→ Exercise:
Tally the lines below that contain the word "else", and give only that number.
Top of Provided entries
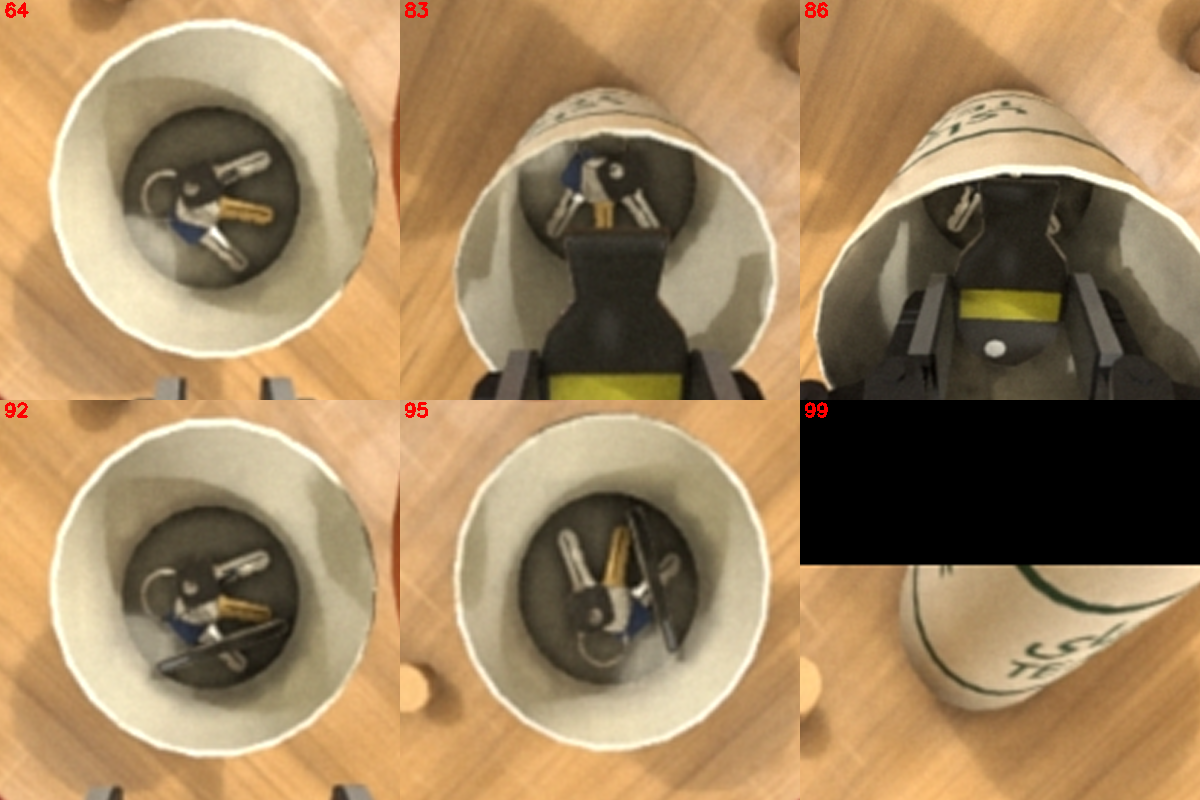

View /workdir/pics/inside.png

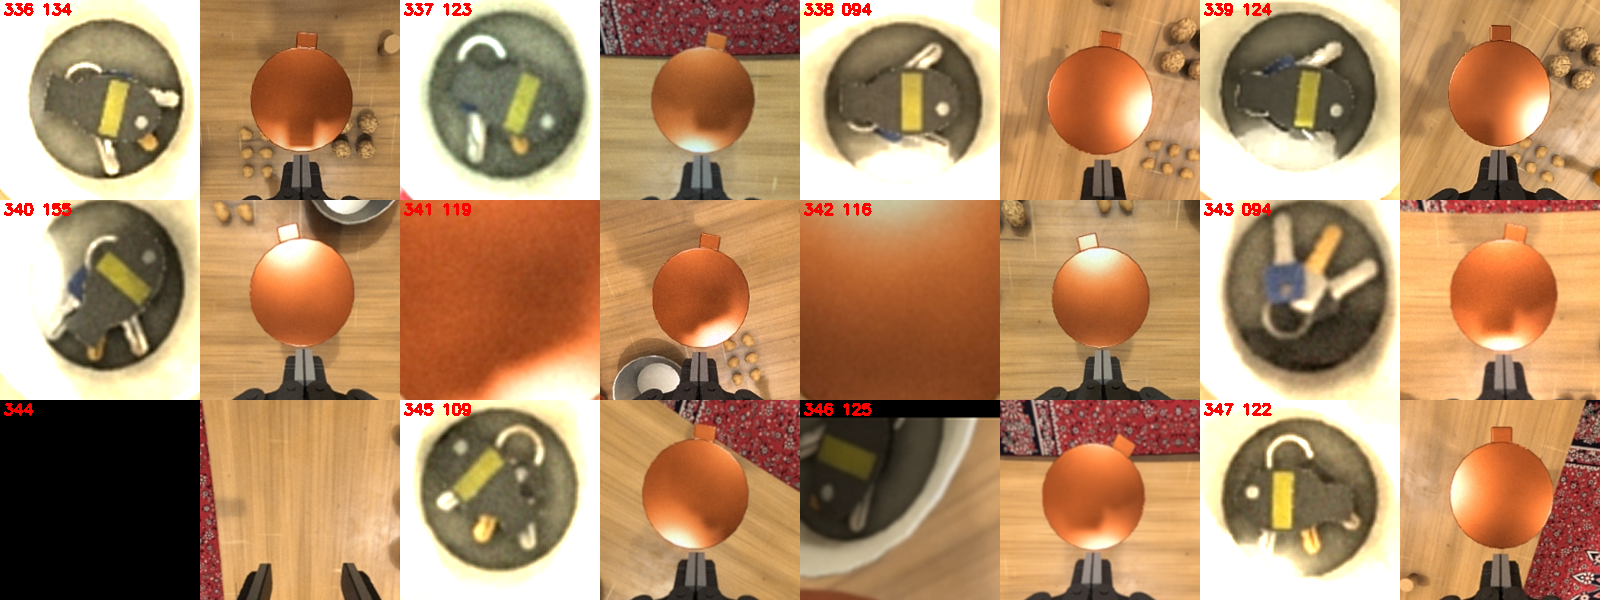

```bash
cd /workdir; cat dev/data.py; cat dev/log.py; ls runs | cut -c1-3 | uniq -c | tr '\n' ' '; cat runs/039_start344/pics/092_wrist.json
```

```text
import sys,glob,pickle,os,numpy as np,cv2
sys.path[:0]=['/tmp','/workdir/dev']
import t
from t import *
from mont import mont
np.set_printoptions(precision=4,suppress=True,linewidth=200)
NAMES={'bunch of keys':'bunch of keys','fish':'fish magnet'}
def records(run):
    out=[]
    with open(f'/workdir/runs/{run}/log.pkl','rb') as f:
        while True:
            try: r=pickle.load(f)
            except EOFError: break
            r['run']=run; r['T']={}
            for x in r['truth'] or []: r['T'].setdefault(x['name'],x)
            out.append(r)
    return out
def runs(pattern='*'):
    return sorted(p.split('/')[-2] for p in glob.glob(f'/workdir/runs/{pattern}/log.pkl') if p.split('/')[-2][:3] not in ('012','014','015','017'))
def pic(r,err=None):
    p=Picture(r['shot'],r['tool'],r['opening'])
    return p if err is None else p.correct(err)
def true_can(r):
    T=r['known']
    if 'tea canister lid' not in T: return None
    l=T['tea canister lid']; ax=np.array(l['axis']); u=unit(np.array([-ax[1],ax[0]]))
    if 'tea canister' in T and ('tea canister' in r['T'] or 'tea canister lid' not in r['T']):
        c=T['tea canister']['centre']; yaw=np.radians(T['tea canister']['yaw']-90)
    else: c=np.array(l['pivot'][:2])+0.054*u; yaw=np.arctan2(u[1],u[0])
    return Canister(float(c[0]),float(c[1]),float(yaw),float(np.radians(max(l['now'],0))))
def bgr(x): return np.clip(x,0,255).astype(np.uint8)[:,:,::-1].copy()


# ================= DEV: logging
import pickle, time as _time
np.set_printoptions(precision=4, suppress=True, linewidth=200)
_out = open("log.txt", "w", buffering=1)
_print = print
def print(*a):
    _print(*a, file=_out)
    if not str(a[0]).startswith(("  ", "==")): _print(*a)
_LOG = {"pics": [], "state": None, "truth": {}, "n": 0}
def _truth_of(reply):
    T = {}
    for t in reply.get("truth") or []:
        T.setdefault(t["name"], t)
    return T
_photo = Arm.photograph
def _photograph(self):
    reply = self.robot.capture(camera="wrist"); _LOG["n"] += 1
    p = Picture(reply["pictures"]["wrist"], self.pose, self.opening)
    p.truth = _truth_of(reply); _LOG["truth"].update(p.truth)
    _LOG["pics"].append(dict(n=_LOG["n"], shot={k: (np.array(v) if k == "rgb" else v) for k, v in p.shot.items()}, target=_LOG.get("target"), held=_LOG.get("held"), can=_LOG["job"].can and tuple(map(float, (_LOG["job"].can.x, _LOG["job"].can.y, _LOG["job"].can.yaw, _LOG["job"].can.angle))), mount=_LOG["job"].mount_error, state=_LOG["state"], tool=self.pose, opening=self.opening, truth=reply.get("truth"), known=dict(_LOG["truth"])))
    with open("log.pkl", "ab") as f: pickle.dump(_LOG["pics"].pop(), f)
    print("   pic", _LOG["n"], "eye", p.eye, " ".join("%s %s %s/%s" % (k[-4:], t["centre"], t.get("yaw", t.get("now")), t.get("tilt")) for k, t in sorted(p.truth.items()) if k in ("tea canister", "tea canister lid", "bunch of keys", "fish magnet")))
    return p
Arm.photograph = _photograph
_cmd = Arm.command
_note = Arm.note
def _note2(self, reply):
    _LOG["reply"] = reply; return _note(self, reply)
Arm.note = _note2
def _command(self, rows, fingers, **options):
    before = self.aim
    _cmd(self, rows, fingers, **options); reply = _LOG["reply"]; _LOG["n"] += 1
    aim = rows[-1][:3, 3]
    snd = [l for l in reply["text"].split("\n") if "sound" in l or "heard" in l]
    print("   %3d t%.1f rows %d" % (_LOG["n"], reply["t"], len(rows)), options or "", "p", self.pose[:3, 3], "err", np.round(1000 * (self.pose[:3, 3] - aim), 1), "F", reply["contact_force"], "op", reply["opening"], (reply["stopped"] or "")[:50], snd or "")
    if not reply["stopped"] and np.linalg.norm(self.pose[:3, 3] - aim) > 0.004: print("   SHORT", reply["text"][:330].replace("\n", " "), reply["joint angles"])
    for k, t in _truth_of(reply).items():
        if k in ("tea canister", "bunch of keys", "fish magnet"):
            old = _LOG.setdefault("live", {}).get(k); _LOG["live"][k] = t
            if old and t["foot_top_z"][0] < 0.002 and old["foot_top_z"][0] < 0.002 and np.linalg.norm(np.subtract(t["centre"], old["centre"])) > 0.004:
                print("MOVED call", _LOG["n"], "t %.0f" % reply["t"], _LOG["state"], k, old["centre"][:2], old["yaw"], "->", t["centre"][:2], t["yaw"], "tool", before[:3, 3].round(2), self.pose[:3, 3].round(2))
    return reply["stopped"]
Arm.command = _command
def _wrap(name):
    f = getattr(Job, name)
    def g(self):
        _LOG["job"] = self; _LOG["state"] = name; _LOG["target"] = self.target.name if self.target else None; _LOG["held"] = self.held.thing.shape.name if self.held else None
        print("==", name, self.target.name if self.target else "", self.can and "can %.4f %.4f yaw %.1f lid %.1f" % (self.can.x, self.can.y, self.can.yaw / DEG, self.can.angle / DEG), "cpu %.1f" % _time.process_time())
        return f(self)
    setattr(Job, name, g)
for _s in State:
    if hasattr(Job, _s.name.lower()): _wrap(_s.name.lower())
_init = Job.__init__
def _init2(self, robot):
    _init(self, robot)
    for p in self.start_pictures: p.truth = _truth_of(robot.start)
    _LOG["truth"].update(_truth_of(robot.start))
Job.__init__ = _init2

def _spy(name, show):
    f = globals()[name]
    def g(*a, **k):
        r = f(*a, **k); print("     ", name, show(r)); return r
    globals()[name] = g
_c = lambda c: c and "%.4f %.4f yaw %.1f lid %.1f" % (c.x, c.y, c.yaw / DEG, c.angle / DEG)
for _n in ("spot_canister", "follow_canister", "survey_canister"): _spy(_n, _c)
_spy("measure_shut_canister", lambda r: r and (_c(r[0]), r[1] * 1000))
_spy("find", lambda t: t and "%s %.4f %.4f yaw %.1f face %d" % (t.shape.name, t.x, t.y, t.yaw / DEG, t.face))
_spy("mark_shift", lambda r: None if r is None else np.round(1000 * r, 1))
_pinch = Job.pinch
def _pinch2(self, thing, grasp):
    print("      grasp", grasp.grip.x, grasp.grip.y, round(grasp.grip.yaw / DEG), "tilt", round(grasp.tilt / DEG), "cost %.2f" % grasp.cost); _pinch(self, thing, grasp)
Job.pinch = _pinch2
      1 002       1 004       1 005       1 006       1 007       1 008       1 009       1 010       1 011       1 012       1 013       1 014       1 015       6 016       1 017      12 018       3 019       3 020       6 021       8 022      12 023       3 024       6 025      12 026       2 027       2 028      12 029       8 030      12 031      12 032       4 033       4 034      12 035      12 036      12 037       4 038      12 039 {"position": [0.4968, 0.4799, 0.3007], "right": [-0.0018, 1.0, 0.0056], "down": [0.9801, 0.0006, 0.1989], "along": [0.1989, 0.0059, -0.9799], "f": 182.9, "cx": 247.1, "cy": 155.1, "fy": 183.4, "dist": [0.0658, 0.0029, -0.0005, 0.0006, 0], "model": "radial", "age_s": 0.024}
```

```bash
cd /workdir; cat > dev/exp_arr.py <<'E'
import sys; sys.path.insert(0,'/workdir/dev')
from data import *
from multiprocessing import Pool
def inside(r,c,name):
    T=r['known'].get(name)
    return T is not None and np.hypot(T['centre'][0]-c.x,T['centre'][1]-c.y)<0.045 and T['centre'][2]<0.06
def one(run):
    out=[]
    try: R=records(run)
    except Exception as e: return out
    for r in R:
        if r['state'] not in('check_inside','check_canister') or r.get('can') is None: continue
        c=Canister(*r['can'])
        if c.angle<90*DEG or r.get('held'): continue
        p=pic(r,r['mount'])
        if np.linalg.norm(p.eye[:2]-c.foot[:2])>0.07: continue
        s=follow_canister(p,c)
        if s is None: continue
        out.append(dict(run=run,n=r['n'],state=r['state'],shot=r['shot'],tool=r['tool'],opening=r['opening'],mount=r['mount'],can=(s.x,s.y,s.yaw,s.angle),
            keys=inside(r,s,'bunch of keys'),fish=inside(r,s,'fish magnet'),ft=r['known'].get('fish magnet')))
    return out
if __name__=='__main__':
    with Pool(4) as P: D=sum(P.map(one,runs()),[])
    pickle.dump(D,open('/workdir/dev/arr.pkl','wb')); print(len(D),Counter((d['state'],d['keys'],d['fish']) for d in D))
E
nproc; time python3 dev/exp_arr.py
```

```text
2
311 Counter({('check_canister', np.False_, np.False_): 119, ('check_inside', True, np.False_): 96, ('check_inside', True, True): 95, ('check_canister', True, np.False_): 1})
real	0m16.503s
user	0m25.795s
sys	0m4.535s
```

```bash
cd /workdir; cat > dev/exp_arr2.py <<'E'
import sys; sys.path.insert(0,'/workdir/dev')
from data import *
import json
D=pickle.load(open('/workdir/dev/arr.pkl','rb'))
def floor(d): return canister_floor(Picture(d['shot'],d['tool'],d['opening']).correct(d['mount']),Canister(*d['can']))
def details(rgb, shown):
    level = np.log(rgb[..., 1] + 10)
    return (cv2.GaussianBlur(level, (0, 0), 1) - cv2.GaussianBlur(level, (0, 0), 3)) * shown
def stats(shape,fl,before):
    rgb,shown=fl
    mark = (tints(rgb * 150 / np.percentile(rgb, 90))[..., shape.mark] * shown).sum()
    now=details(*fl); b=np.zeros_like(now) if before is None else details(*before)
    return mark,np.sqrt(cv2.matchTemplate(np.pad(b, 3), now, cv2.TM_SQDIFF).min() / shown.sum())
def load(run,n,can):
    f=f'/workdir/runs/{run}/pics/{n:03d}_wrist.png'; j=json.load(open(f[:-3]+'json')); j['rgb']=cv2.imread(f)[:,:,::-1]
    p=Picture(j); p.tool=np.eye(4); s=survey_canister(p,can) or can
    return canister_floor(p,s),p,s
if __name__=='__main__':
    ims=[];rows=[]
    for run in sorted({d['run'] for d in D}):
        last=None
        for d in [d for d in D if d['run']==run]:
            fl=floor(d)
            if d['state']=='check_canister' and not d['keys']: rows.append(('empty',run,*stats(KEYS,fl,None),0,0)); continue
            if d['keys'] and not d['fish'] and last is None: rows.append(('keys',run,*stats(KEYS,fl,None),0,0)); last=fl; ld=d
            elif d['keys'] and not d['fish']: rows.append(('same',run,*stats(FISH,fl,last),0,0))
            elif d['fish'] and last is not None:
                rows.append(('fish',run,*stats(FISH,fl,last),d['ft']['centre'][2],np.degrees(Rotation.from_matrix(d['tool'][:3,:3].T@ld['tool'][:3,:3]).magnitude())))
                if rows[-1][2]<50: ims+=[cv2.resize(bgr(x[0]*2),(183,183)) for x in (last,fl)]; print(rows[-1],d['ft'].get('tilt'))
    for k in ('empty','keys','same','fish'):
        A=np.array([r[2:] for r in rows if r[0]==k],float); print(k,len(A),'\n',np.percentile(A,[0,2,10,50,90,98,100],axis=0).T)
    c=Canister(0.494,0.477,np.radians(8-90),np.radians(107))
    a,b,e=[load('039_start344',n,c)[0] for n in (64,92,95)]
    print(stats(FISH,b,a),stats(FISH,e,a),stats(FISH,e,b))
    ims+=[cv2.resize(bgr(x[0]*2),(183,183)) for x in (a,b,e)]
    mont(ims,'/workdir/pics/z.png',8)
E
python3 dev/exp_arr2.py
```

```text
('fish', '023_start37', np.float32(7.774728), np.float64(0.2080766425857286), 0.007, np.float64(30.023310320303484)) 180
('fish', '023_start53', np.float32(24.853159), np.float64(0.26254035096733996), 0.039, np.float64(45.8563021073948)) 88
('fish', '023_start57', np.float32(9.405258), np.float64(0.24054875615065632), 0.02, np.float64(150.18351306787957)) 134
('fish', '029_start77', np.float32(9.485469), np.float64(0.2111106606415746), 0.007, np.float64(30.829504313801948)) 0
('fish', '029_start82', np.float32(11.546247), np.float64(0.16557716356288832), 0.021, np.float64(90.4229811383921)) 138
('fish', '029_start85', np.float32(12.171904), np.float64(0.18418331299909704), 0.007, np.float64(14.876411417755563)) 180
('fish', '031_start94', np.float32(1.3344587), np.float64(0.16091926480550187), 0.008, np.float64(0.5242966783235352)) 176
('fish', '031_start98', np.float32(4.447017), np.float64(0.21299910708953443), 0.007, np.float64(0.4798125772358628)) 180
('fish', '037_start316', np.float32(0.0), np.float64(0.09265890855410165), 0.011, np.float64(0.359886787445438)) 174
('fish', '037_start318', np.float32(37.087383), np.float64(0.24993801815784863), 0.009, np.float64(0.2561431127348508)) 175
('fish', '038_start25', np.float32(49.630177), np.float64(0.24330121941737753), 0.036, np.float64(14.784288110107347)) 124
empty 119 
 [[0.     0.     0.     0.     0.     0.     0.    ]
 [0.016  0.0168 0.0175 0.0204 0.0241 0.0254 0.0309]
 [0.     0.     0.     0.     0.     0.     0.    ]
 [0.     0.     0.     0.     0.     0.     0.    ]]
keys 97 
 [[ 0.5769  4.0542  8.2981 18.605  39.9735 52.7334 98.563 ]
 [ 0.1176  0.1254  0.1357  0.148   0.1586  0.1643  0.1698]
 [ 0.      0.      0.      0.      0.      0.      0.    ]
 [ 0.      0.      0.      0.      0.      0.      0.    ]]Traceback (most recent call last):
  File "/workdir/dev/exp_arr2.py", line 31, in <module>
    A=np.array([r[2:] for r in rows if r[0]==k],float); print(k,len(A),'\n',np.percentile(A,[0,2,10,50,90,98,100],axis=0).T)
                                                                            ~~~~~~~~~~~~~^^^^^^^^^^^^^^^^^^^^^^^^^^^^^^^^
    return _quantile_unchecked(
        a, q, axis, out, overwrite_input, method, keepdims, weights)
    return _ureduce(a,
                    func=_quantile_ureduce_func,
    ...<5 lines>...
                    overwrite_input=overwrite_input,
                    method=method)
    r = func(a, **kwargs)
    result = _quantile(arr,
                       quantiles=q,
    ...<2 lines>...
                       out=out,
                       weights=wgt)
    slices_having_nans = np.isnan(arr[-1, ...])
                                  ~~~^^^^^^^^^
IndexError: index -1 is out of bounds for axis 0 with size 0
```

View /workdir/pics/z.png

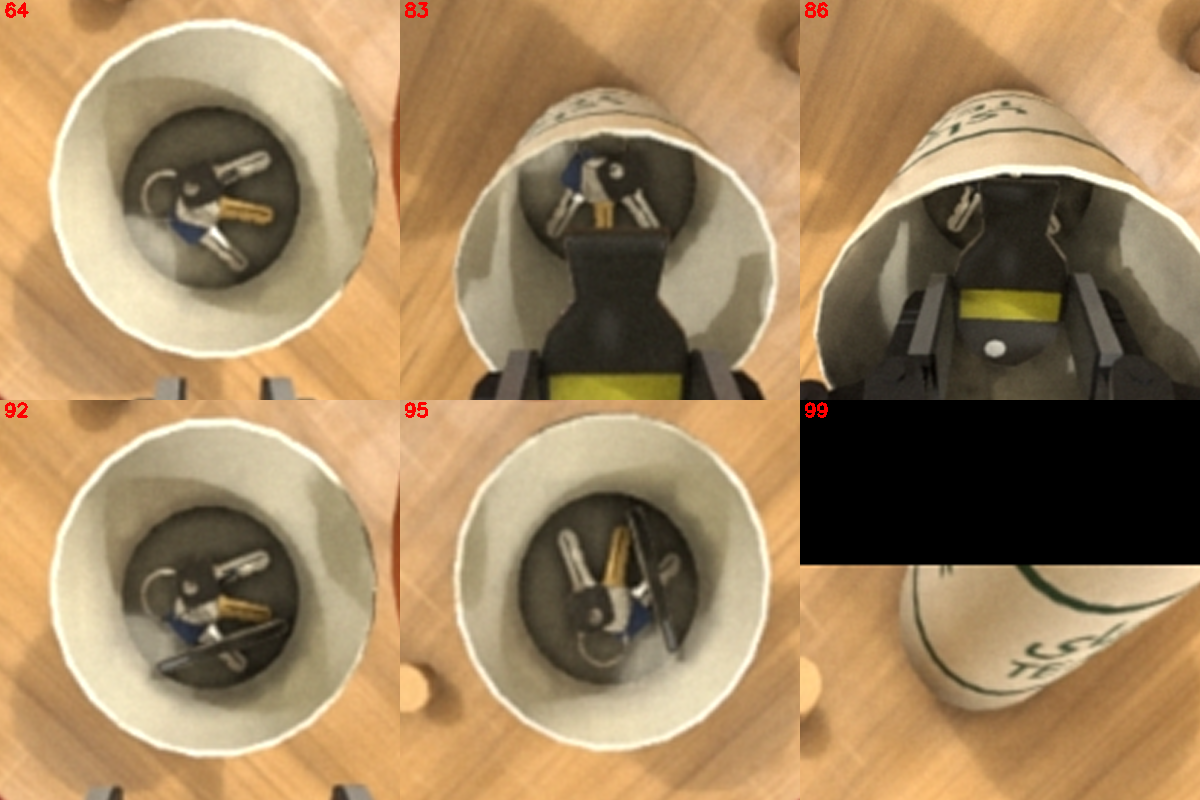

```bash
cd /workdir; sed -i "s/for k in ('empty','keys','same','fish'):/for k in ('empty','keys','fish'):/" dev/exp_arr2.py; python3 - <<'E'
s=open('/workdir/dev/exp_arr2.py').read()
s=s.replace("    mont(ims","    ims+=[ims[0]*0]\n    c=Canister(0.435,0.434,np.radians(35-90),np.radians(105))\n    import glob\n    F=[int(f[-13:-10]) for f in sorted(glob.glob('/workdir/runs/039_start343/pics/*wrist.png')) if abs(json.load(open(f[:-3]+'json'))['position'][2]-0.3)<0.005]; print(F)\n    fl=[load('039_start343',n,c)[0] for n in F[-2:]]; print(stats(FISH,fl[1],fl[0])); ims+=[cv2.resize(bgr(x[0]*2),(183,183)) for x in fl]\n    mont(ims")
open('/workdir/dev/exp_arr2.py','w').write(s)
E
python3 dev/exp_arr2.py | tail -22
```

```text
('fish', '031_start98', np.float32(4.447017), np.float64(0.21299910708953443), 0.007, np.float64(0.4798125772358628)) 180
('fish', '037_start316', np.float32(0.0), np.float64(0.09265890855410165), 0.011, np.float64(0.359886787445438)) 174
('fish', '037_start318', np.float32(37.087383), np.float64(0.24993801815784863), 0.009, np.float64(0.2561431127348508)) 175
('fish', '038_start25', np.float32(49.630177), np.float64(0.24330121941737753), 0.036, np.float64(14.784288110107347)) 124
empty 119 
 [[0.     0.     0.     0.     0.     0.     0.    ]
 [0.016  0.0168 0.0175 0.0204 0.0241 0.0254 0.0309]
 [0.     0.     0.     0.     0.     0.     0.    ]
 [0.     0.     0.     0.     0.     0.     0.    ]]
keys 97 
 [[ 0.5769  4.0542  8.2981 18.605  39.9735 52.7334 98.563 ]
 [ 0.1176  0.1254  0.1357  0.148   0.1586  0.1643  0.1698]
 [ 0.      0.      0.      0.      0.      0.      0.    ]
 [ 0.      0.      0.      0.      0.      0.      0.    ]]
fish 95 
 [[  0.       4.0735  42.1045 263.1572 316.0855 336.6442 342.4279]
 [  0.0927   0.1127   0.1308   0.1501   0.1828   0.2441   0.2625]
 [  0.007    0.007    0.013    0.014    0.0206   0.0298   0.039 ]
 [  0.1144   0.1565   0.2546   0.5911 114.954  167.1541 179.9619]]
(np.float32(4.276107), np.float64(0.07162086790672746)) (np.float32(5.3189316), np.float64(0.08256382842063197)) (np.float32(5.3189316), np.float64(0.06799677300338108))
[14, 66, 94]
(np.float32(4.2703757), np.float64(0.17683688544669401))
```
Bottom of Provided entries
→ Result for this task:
7